Damage to hands affected ongoing work
In the case of Keith Louis Tompkins v Kemp Meats Pty Ltd [2013} QDC 184 The Plaintiff, Mr Tompkins suffered a laceration to the tip of his left thumb whilst working as a slaughterman in an abattoir.
As a result of the injury, the Plaintiff alleged he had problems working in his occupation as a meat worker.
He said he could not properly grip the meat with his injured hand whilst undertaking his slicing and boning duties.
Not wearing a protective metal glove
The Plaintiff was not wearing a protective metal glove usually worn by meat workers at the time of sustaining his injury.
It was argued by the Employer and Workcover Queensland that he had been supplied these gloves and should have been wearing them.
Contributory negligence was claimed against him by the Employer for failing to do so.
It is the employer’s duty to not only supply but to enforce the wearing of safety gloves
His Honour Judge Durward in the District Court at Brisbane held that it was the Employer’s duty to not only supply the gloves but to enforce the wearing of them.
The Court accepted that the wearing of gloves was not enforced by the employer.
In fact, it was accepted by the Employer that the gloves were usually not worn by workers because they found them cumbersome in their work and unproductive.
The employer found to be negligent
The Court found that the Employer was negligent in not providing the worker with a safe system of work where the wearing of the gloves was enforced.
Additionally that the Plaintiff was not guilty of any contributory negligence in not wearing the gloves in his work, because they had not been made compulsory.
Forced to resign
The other issue that was raised by the Employer in this case was in relation to the Plaintiff terminating his employment and having to locate work elsewhere.
It was argued by the Employer that the Plaintiff had chosen to leave its employ and therefore it should not be required to meet the loss of wages incurred by the Plaintiff.
The court disagreed and accepted the Plaintiff’s argument that he had been forced to resign, because the employer was not able to provide him with suitable duties with his injured hand.
Orthopaedic surgeon provided evidence
The Court also accepted the evidence of Dr Cook, orthopaedic Surgeon over that of Dr Blenkin, that the Plaintiff would suffer problems working as a slaughterman due to his hand injury.
The loss of function in his thumb caused him gripping problems with his injured left hand, which was required in the proper performance of his duties.
Damages assessed at $360,051,37.
The 44 year old Plaintiff was accordingly awarded future economic loss at $233,064.00 and damages were assessed at $360,051,37.

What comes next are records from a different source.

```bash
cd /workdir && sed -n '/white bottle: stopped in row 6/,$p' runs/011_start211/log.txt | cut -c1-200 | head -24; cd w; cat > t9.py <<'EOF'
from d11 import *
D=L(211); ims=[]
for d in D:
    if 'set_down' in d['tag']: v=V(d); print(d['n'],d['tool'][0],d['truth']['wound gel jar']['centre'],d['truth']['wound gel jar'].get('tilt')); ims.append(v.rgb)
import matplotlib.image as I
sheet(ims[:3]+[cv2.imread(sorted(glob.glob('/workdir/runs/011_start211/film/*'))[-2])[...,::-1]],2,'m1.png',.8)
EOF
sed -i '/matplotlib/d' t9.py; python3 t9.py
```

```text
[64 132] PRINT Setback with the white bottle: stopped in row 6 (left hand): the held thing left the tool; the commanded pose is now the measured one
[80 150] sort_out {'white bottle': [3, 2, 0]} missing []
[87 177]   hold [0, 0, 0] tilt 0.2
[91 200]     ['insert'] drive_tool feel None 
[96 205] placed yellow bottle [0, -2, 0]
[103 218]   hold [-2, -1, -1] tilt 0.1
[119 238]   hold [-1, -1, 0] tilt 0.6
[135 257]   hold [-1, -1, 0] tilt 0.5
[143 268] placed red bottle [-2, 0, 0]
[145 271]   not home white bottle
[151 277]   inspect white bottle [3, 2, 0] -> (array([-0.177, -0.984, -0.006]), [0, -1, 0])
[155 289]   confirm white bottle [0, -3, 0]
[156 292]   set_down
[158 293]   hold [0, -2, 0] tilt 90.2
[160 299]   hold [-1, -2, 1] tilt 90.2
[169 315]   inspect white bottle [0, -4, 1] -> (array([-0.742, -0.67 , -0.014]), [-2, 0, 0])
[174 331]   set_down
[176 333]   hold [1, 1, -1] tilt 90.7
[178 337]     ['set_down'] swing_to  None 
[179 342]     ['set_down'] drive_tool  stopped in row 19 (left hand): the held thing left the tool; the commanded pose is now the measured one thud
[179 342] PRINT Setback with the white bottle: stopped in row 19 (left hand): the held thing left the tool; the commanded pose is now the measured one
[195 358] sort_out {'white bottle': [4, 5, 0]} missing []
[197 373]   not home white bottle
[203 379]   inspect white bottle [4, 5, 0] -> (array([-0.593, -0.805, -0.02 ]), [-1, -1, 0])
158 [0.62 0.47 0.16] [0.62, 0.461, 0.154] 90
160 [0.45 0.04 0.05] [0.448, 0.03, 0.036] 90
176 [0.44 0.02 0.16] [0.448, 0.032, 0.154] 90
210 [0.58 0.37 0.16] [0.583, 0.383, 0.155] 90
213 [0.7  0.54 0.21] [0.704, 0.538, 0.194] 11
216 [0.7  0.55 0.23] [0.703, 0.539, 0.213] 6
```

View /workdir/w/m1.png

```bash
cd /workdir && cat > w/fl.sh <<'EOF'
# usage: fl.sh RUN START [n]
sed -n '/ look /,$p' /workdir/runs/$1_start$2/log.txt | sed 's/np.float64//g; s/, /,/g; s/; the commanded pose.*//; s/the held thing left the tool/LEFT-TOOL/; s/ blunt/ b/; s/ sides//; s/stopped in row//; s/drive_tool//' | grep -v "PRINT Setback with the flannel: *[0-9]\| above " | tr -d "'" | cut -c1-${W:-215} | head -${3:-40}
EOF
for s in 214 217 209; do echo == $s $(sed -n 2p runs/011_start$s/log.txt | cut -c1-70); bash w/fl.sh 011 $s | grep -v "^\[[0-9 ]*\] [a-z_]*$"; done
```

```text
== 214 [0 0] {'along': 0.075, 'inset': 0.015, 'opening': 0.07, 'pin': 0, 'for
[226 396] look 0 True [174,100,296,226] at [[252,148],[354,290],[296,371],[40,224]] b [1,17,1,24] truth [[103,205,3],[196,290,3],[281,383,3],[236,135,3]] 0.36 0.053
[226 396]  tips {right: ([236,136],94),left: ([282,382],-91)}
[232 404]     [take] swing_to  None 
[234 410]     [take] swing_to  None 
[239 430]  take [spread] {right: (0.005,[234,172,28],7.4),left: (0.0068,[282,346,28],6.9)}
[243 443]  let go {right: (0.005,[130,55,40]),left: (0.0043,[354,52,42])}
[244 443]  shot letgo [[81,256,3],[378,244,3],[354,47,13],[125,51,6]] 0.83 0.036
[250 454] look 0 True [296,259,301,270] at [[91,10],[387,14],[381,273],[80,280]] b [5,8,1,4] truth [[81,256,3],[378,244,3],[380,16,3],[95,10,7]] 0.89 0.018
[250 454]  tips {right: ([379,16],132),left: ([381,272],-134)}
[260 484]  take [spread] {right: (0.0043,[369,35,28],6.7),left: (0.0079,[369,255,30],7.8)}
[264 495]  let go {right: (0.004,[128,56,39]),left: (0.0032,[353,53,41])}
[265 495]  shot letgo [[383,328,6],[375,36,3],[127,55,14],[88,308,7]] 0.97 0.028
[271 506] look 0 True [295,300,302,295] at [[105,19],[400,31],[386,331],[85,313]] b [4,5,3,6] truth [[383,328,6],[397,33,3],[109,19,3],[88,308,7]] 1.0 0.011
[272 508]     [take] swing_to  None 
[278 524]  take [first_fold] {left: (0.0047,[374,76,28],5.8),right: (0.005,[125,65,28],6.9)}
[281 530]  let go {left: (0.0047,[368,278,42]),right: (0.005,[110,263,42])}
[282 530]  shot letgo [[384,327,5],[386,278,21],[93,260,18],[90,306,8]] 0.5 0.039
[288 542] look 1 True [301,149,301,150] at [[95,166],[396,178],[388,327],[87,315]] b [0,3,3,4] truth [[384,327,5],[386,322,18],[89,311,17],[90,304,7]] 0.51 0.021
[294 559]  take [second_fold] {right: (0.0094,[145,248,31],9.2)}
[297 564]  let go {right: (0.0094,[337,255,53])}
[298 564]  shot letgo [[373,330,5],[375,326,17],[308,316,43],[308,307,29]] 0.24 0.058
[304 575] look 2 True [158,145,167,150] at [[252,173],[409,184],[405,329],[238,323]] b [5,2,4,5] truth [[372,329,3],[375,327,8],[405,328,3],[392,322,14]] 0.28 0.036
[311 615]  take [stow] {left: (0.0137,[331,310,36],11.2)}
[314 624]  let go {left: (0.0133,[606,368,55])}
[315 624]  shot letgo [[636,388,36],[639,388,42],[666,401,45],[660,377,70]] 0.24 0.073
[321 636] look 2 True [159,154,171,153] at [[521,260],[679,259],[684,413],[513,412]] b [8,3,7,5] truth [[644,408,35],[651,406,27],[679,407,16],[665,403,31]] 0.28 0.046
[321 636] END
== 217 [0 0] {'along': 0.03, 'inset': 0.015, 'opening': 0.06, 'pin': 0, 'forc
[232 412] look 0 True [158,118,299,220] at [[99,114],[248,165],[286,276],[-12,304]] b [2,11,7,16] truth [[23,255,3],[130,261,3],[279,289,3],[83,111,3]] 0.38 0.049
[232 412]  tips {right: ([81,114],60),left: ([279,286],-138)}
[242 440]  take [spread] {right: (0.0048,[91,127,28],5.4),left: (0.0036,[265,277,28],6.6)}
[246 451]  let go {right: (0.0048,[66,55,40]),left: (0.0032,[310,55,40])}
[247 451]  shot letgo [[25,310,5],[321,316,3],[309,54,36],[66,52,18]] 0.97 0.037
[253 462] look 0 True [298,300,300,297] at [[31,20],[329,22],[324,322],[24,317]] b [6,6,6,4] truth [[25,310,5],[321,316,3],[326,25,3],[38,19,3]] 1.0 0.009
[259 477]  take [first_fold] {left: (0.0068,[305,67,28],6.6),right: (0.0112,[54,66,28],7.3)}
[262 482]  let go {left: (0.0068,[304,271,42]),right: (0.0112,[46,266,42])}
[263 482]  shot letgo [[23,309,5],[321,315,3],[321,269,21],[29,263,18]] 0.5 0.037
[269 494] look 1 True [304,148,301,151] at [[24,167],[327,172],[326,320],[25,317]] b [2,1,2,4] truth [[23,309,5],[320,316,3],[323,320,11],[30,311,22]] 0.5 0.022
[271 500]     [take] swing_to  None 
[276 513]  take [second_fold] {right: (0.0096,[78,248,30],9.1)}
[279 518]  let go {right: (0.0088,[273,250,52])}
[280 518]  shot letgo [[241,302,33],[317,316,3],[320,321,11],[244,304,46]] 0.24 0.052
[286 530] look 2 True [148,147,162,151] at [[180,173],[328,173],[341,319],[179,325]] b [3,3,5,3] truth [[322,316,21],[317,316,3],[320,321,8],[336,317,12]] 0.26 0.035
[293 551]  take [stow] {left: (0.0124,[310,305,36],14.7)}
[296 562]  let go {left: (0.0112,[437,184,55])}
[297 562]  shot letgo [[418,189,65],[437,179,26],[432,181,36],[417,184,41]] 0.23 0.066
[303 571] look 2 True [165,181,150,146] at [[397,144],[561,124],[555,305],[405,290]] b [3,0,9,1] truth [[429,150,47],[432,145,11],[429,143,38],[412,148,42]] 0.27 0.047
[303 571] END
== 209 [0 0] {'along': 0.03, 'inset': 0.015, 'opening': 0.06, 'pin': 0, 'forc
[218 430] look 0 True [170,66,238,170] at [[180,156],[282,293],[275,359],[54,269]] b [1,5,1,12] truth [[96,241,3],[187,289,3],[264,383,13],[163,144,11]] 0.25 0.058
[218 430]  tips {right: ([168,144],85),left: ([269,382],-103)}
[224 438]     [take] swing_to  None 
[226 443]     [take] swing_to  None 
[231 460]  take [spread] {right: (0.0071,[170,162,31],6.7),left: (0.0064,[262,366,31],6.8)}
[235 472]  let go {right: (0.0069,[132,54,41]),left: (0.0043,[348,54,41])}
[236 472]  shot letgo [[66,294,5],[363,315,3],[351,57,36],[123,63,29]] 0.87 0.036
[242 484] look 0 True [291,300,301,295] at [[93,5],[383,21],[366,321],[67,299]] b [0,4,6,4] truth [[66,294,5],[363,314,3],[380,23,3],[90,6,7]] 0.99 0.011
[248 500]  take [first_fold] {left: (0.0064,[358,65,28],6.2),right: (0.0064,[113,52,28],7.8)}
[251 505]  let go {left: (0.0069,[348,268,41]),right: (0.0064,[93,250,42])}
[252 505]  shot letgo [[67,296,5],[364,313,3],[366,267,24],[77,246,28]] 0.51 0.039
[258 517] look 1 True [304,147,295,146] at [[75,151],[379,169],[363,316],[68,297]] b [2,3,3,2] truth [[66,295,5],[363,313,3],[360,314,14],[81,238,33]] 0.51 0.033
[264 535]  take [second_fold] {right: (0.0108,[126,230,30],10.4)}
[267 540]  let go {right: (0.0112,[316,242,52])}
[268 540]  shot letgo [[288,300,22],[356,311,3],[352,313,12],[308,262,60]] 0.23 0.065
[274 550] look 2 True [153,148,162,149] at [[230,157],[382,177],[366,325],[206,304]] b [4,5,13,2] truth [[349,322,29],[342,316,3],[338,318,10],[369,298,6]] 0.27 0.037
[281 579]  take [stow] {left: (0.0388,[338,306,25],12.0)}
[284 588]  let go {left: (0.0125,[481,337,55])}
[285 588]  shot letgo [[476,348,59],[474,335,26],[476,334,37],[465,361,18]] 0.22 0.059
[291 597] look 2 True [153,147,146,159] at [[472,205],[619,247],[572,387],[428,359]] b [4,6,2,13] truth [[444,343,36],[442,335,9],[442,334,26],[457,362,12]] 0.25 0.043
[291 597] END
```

This decision was appealed to the Court of Appeal (Kemp Meats Pty Ltd v Keith Louis Tompkins (2014) QCA 125).
In its decision, the Full Court upheld the decision of the trial judge in respect to his finding that the employer had been negligent and was liable for the Plaintiff’s injury.
Appealed with reduced damages
It also agreed that because the employer had been aware workers were not using the metal gloves when cutting meat because of difficulty with grip caused by them, the Full Court did not consider there should be any contributory negligence awarded against the Plaintiff for not wearing the metal glove when he was injured.
However, the Court did reduce the damages awarded to the Plaintiff at first instance, reducing them down to around $223,000.00.
The reduction was primarily in the area of future economic loss.
The wherein the Court held that he should only be compensated $63,000 for loss of delivery-driving income.
($332 per week loss difference between working as a slaughterman and a delivery-driver).
This was due to his injury over a 4 year period, and then given a global sum for future disadvantage on the labour market caused by his injury at $75,000 thereafter.
Pre-existing medical conditions were considered
The District Court had previously awarded the Plaintiff $233,000 for future economic loss being calculated at a loss of $332 per week over 15 years.
The Court’s reduction was due to pre-existing medical conditions suffered by the Plaintiff, in particular, a pre-existing shoulder injury.
The argument made by the Defendant, which was accepted by the Court of Appeal, was that the Plaintiff’s shoulder injury, and its impact on his future employment, was not properly taken into account in the court’s decision at first instance.